Digo com frequência que sou um primata (e o faço com convicção), mas já ouvi de uma amiga católica fervorosa algo como: só se você for, pois eu não sou coisa nenhuma. Pela definição biológica, eu tenho razão: ela é primata tanto quanto eu. Mas não se sente assim. É seu direito, pois o verbo ser tem essa ambiguidade: sou o que sou, mas também sou o que sinto ser. Em alguns casos, a definição dá tão pouca margem a metáforas que não há contradição possível. É o caso quando digo que sou terráqueo e que sou vertebrado. Quando a definição inexiste, reina a metáfora. E o ser, como tantas palavras, sofre de metaforite.

Aplicar a si frases como sou bom, sou honesto ou sou inteligente revela falta de modéstia ou prepotência. Os outros que devem dizer, não eu. Mas os outros têm rótulos demais. Por exemplo, o que significava ser subversivo na época da Ditadura militar? Era quem se opunha à situação política de então. O que significa ser reacionário nos dias de hoje? A mesma coisa.  Uma mesma pessoa, que sempre questionasse o governo, independentemente das suas qualidades, poderia ser definida hoje como subversiva reacionária? Sim, mas há de se convir que é um rótulo estranho. Quem mudou nesse caso? Ela ou a sociedade?

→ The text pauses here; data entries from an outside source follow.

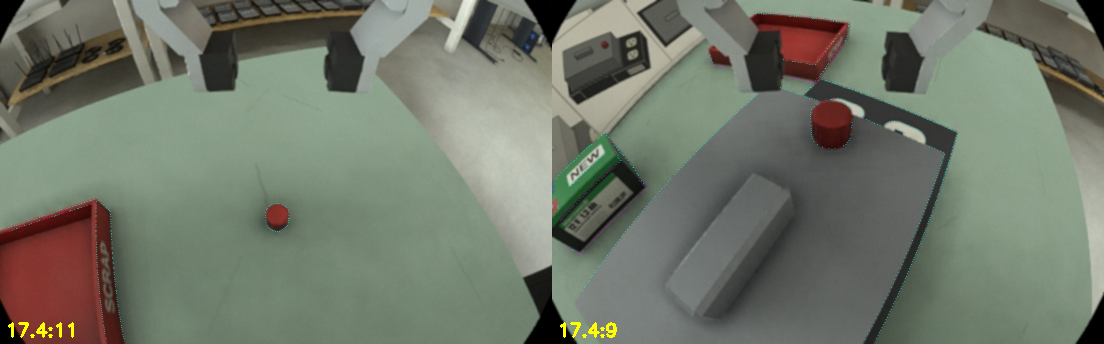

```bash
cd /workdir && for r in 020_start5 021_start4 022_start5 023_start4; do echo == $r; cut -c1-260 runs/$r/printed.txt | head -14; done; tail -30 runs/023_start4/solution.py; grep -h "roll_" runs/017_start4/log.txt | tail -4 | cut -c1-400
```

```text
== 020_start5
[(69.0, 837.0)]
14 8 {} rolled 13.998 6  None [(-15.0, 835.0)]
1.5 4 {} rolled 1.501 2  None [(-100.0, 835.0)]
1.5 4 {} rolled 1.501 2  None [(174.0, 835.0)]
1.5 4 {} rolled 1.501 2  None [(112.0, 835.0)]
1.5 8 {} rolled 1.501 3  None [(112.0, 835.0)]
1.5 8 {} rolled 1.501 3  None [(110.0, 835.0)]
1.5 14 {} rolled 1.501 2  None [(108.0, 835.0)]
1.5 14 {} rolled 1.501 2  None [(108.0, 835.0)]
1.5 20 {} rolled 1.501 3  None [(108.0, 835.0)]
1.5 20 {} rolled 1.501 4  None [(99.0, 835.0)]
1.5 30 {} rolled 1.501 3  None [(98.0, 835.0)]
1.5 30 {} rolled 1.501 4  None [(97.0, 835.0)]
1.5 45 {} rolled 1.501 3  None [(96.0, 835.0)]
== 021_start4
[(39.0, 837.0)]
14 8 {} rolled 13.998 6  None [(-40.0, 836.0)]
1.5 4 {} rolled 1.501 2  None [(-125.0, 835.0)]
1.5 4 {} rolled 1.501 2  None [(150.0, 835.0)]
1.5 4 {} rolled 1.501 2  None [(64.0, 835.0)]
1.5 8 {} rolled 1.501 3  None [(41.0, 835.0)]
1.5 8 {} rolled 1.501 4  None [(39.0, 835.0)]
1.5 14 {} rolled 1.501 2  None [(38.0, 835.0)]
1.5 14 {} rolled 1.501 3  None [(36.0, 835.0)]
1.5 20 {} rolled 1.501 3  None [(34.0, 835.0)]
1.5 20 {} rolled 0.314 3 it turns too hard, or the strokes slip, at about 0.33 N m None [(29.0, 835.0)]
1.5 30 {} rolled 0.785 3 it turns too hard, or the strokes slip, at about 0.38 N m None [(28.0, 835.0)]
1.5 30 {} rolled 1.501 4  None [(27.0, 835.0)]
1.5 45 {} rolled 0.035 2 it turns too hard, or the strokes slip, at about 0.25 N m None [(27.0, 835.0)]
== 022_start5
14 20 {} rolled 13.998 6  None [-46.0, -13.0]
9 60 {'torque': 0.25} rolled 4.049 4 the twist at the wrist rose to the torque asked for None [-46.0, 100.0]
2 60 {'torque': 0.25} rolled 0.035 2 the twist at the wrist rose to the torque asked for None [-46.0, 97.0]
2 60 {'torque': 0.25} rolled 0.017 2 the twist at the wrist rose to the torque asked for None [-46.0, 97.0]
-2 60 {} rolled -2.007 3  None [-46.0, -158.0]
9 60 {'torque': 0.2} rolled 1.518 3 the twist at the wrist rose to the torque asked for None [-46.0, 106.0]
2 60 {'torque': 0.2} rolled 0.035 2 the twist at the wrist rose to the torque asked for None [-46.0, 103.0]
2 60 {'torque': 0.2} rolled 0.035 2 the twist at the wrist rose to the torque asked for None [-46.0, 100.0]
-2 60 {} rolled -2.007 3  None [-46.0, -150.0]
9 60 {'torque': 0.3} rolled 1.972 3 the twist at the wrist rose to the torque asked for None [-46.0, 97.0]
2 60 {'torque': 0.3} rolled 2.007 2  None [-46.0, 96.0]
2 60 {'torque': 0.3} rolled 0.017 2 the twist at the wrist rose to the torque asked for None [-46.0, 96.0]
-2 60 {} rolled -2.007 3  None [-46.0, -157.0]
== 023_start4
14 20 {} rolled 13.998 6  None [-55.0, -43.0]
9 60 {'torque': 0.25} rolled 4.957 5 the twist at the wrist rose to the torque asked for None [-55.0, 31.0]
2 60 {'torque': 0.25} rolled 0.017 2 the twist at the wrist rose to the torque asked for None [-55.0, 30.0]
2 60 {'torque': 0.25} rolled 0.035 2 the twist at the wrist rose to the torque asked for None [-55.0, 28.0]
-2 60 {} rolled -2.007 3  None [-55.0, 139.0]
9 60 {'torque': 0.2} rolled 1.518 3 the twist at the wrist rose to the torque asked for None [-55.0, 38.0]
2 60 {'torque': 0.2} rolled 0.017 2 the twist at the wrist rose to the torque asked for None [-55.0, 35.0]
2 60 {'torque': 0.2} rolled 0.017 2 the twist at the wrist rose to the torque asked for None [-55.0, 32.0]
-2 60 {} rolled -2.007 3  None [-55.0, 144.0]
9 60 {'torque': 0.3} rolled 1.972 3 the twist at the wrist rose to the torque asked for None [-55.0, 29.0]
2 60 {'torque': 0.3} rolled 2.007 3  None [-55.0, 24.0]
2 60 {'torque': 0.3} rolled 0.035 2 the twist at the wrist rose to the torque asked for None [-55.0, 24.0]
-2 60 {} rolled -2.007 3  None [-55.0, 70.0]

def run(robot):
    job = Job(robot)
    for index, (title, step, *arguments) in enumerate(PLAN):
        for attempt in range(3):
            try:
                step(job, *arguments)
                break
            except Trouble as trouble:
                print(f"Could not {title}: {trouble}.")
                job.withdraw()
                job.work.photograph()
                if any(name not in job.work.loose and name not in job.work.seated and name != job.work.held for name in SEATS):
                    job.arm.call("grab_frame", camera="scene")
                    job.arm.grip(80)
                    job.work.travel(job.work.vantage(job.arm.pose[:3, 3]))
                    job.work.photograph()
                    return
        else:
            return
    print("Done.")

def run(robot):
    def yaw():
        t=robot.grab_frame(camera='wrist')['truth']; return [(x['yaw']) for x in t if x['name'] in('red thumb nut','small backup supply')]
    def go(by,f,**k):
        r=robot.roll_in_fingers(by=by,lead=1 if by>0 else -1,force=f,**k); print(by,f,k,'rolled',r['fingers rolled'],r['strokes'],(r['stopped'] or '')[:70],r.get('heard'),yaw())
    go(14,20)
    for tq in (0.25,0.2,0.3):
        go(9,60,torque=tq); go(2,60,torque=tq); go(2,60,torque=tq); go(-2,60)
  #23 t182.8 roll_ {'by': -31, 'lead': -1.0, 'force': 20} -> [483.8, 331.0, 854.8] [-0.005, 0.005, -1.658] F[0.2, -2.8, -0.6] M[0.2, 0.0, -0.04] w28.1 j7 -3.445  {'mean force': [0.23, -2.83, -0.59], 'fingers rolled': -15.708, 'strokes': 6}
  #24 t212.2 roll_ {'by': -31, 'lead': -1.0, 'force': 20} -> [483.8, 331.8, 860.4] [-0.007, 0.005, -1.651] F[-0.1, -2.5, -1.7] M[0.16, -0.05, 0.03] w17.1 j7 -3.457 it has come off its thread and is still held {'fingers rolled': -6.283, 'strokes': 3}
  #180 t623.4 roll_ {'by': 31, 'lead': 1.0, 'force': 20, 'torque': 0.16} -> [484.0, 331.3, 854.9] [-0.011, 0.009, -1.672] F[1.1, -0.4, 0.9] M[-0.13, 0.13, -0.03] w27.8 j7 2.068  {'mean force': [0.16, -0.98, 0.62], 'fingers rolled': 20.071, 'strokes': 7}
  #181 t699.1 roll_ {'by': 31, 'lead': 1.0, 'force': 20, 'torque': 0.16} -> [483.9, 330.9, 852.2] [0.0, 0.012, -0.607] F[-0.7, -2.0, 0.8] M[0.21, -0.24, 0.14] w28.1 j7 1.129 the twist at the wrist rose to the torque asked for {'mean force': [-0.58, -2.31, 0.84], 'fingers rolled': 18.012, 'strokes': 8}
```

Sempre achei deliciosa a fala das personagens de Nélson Rodrigues. Vez ou outra, a personagem faz um discurso em que apresenta à plateia suas fortes convicções e conclui com a frase "Eu sou assim". Como se firmasse um contrato com os ouvintes, essa frase evidencia invariavelmente a sandice da personagem e sua total inconsciência de si mesma. Só alguém muito certo de seus valores (e, portanto, tão inconsciente quanto a personagem) não se identificaria nesse momento.
 
Alguém poderá tentar refutar-me: peraí, eu sei que não sou muitas coisas. Mas o não-ser não é definitório, já sabia Aristóteles. Pois bem. Digamos que eu diga, pense ou me convença de que eu não sou cruel. Parece ponto pacífico: não faço mal a ninguém, não maltrato nem uma mosca. Portanto, faço jus ao título de não-cruel. Certeza passageira. Virá certamente alguém e me interrogará: você come carne? Se disser sim, uma longa cadeia de raciocínios e fatos me mostrará que pactuo com a matança de animais para satisfazer a minha necessidade carnívora. Muitas vacas são abatidas cruelmente. Se não sou cruel, pactuo com a crueldade e isso não me isenta. Indiretamente seria uma prova de que sou sim cruel.
 
Entramos num campo ainda mais sutil:  alguém é algo não só por uma definição ou por um julgamento, mas por estar numa cadeia de acontecimentos, concordando ou não com eles. Por mim, todas as vacas viveriam, porque hoje sou incapaz de matar um animal. Capturado pela contradição de estarmos nessa rede, somos muitas coisas que não sabemos. Somos mais responsáveis do que pensamos por tudo que criticamos. A culpa não é só deles, mas principalmente nossa. Muitas guerras aniquilaram muitas vidas por causa desse raciocínio: não importa se você é a favor ou não das atitudes de um dirigente doido: sofrerá apenas por estar na cadeia dos acontecimentos, pois está ligado indiretamente a eles. Situação e oposição não andam de mãos dadas, com certeza, mas, entre elas está uma terceira amiga, a injustiça. Se prevalece momentaneamente a opinião de qualquer uma das duas, é a injustiça que sempre se fará ouvir.
 
As línguas são deficientes. Suas regras são contraditórias e seu vocabulário é ambíguo. Servem para expressar pensamentos, que, por sua vez, são invariavelmente confusos. Pobre bicho humano, pretensioso ao máximo. Mesmo assim, arrogamo-nos em uníssono: eu tenho sempre razão e você é isso ou aquilo.